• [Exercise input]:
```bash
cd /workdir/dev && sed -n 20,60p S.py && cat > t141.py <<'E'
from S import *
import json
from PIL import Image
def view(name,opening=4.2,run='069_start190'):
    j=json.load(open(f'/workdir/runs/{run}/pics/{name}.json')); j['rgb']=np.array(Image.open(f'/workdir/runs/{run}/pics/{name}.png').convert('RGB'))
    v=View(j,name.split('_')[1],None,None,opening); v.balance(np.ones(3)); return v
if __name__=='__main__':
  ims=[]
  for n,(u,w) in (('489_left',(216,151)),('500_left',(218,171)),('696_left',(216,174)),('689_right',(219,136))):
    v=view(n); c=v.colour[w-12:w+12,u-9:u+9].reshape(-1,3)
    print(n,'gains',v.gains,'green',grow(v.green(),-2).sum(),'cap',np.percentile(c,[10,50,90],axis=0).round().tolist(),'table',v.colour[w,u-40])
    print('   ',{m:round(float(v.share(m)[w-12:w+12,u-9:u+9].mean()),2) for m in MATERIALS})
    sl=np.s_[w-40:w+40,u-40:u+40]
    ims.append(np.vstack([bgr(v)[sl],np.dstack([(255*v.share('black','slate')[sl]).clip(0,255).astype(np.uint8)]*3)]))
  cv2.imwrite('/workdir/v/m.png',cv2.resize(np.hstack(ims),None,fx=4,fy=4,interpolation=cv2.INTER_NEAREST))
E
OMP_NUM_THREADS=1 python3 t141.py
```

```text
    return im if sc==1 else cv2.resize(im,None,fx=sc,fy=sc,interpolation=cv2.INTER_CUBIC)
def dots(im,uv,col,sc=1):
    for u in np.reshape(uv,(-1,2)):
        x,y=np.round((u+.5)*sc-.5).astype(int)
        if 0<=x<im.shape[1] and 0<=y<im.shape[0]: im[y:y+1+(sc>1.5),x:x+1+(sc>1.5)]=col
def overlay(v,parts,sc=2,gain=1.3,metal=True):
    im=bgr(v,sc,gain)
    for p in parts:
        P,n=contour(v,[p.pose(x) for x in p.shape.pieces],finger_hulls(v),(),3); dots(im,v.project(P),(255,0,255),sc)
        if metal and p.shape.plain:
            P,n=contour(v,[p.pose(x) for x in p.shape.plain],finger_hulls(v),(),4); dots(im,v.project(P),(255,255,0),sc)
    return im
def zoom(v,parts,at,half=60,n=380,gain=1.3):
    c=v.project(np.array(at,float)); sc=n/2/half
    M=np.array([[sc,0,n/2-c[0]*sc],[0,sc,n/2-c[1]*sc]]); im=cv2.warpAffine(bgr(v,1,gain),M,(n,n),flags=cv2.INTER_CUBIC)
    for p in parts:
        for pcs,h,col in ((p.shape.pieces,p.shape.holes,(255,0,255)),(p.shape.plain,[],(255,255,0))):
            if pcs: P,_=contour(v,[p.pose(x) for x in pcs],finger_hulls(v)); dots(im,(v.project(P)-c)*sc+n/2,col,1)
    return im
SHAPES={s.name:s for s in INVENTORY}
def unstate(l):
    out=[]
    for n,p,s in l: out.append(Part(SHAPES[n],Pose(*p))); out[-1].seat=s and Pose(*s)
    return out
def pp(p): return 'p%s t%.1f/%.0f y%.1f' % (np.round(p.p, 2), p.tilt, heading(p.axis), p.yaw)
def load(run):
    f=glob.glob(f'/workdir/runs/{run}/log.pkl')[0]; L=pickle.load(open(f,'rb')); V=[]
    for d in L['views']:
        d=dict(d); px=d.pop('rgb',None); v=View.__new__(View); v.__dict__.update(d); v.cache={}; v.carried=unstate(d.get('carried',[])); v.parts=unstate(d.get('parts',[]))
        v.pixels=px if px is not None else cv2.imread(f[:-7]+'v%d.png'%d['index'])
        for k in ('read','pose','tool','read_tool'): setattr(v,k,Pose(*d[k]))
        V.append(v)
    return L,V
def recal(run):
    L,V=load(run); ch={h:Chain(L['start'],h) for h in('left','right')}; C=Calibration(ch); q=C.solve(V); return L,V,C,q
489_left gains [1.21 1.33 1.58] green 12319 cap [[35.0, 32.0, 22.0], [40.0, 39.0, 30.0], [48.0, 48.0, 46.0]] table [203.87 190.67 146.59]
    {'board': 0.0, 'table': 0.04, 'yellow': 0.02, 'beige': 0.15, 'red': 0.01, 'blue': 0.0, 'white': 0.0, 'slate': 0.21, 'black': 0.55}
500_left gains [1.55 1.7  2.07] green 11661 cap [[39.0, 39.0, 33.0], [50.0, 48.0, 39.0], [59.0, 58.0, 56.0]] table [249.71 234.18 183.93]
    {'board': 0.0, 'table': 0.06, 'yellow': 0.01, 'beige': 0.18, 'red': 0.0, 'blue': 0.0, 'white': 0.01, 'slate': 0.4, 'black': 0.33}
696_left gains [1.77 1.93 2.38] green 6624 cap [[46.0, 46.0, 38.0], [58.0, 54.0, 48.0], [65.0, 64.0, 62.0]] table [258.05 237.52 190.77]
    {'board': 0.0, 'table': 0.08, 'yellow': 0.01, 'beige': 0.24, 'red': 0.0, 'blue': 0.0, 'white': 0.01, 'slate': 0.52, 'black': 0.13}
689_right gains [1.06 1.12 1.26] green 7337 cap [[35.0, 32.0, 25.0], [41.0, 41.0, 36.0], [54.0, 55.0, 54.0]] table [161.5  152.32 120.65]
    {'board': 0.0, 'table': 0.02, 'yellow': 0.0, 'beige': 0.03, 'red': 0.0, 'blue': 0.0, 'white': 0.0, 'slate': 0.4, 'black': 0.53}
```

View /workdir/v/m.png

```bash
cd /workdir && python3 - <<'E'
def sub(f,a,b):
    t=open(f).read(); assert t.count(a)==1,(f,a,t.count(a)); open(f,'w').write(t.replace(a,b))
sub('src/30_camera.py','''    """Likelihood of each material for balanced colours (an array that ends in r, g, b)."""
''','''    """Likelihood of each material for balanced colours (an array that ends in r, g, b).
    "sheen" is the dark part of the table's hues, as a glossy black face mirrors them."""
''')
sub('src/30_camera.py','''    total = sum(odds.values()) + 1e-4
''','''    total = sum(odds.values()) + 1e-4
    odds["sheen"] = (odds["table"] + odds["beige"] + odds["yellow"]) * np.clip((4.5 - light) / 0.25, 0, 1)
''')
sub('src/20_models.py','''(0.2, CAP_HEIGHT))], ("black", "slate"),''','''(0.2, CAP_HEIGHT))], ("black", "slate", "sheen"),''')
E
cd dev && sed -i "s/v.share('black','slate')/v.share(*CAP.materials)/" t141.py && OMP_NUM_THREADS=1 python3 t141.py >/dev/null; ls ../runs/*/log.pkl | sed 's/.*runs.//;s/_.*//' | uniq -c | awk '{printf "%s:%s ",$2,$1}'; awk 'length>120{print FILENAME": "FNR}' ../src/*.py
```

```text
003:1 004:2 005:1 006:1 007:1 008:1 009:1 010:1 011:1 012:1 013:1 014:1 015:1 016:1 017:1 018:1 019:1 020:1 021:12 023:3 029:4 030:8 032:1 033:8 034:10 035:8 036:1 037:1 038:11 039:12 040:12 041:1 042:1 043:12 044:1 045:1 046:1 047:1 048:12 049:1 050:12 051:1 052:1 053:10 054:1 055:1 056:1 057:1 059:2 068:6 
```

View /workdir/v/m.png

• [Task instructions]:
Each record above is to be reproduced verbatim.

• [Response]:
```bash
cd /workdir/dev && sed -n 20,60p S.py && cat > t141.py <<'E'
from S import *
import json
from PIL import Image
def view(name,opening=4.2,run='069_start190'):
    j=json.load(open(f'/workdir/runs/{run}/pics/{name}.json')); j['rgb']=np.array(Image.open(f'/workdir/runs/{run}/pics/{name}.png').convert('RGB'))
    v=View(j,name.split('_')[1],None,None,opening); v.balance(np.ones(3)); return v
if __name__=='__main__':
  ims=[]
  for n,(u,w) in (('489_left',(216,151)),('500_left',(218,171)),('696_left',(216,174)),('689_right',(219,136))):
    v=view(n); c=v.colour[w-12:w+12,u-9:u+9].reshape(-1,3)
    print(n,'gains',v.gains,'green',grow(v.green(),-2).sum(),'cap',np.percentile(c,[10,50,90],axis=0).round().tolist(),'table',v.colour[w,u-40])
    print('   ',{m:round(float(v.share(m)[w-12:w+12,u-9:u+9].mean()),2) for m in MATERIALS})
    sl=np.s_[w-40:w+40,u-40:u+40]
    ims.append(np.vstack([bgr(v)[sl],np.dstack([(255*v.share('black','slate')[sl]).clip(0,255).astype(np.uint8)]*3)]))
  cv2.imwrite('/workdir/v/m.png',cv2.resize(np.hstack(ims),None,fx=4,fy=4,interpolation=cv2.INTER_NEAREST))
E
OMP_NUM_THREADS=1 python3 t141.py
```

```text
    return im if sc==1 else cv2.resize(im,None,fx=sc,fy=sc,interpolation=cv2.INTER_CUBIC)
def dots(im,uv,col,sc=1):
    for u in np.reshape(uv,(-1,2)):
        x,y=np.round((u+.5)*sc-.5).astype(int)
        if 0<=x<im.shape[1] and 0<=y<im.shape[0]: im[y:y+1+(sc>1.5),x:x+1+(sc>1.5)]=col
def overlay(v,parts,sc=2,gain=1.3,metal=True):
    im=bgr(v,sc,gain)
    for p in parts:
        P,n=contour(v,[p.pose(x) for x in p.shape.pieces],finger_hulls(v),(),3); dots(im,v.project(P),(255,0,255),sc)
        if metal and p.shape.plain:
            P,n=contour(v,[p.pose(x) for x in p.shape.plain],finger_hulls(v),(),4); dots(im,v.project(P),(255,255,0),sc)
    return im
def zoom(v,parts,at,half=60,n=380,gain=1.3):
    c=v.project(np.array(at,float)); sc=n/2/half
    M=np.array([[sc,0,n/2-c[0]*sc],[0,sc,n/2-c[1]*sc]]); im=cv2.warpAffine(bgr(v,1,gain),M,(n,n),flags=cv2.INTER_CUBIC)
    for p in parts:
        for pcs,h,col in ((p.shape.pieces,p.shape.holes,(255,0,255)),(p.shape.plain,[],(255,255,0))):
            if pcs: P,_=contour(v,[p.pose(x) for x in pcs],finger_hulls(v)); dots(im,(v.project(P)-c)*sc+n/2,col,1)
    return im
SHAPES={s.name:s for s in INVENTORY}
def unstate(l):
    out=[]
    for n,p,s in l: out.append(Part(SHAPES[n],Pose(*p))); out[-1].seat=s and Pose(*s)
    return out
def pp(p): return 'p%s t%.1f/%.0f y%.1f' % (np.round(p.p, 2), p.tilt, heading(p.axis), p.yaw)
def load(run):
    f=glob.glob(f'/workdir/runs/{run}/log.pkl')[0]; L=pickle.load(open(f,'rb')); V=[]
    for d in L['views']:
        d=dict(d); px=d.pop('rgb',None); v=View.__new__(View); v.__dict__.update(d); v.cache={}; v.carried=unstate(d.get('carried',[])); v.parts=unstate(d.get('parts',[]))
        v.pixels=px if px is not None else cv2.imread(f[:-7]+'v%d.png'%d['index'])
        for k in ('read','pose','tool','read_tool'): setattr(v,k,Pose(*d[k]))
        V.append(v)
    return L,V
def recal(run):
    L,V=load(run); ch={h:Chain(L['start'],h) for h in('left','right')}; C=Calibration(ch); q=C.solve(V); return L,V,C,q
489_left gains [1.21 1.33 1.58] green 12319 cap [[35.0, 32.0, 22.0], [40.0, 39.0, 30.0], [48.0, 48.0, 46.0]] table [203.87 190.67 146.59]
    {'board': 0.0, 'table': 0.04, 'yellow': 0.02, 'beige': 0.15, 'red': 0.01, 'blue': 0.0, 'white': 0.0, 'slate': 0.21, 'black': 0.55}
500_left gains [1.55 1.7  2.07] green 11661 cap [[39.0, 39.0, 33.0], [50.0, 48.0, 39.0], [59.0, 58.0, 56.0]] table [249.71 234.18 183.93]
    {'board': 0.0, 'table': 0.06, 'yellow': 0.01, 'beige': 0.18, 'red': 0.0, 'blue': 0.0, 'white': 0.01, 'slate': 0.4, 'black': 0.33}
696_left gains [1.77 1.93 2.38] green 6624 cap [[46.0, 46.0, 38.0], [58.0, 54.0, 48.0], [65.0, 64.0, 62.0]] table [258.05 237.52 190.77]
    {'board': 0.0, 'table': 0.08, 'yellow': 0.01, 'beige': 0.24, 'red': 0.0, 'blue': 0.0, 'white': 0.01, 'slate': 0.52, 'black': 0.13}
689_right gains [1.06 1.12 1.26] green 7337 cap [[35.0, 32.0, 25.0], [41.0, 41.0, 36.0], [54.0, 55.0, 54.0]] table [161.5  152.32 120.65]
    {'board': 0.0, 'table': 0.02, 'yellow': 0.0, 'beige': 0.03, 'red': 0.0, 'blue': 0.0, 'white': 0.0, 'slate': 0.4, 'black': 0.53}
```

View /workdir/v/m.png

```bash
cd /workdir && python3 - <<'E'
def sub(f,a,b):
    t=open(f).read(); assert t.count(a)==1,(f,a,t.count(a)); open(f,'w').write(t.replace(a,b))
sub('src/30_camera.py','''    """Likelihood of each material for balanced colours (an array that ends in r, g, b)."""
''','''    """Likelihood of each material for balanced colours (an array that ends in r, g, b).
    "sheen" is the dark part of the table's hues, as a glossy black face mirrors them."""
''')
sub('src/30_camera.py','''    total = sum(odds.values()) + 1e-4
''','''    total = sum(odds.values()) + 1e-4
    odds["sheen"] = (odds["table"] + odds["beige"] + odds["yellow"]) * np.clip((4.5 - light) / 0.25, 0, 1)
''')
sub('src/20_models.py','''(0.2, CAP_HEIGHT))], ("black", "slate"),''','''(0.2, CAP_HEIGHT))], ("black", "slate", "sheen"),''')
E
cd dev && sed -i "s/v.share('black','slate')/v.share(*CAP.materials)/" t141.py && OMP_NUM_THREADS=1 python3 t141.py >/dev/null; ls ../runs/*/log.pkl | sed 's/.*runs.//;s/_.*//' | uniq -c | awk '{printf "%s:%s ",$2,$1}'; awk 'length>120{print FILENAME": "FNR}' ../src/*.py
```

```text
003:1 004:2 005:1 006:1 007:1 008:1 009:1 010:1 011:1 012:1 013:1 014:1 015:1 016:1 017:1 018:1 019:1 020:1 021:12 023:3 029:4 030:8 032:1 033:8 034:10 035:8 036:1 037:1 038:11 039:12 040:12 041:1 042:1 043:12 044:1 045:1 046:1 047:1 048:12 049:1 050:12 051:1 052:1 053:10 054:1 055:1 056:1 057:1 059:2 068:6 
```

View /workdir/v/m.png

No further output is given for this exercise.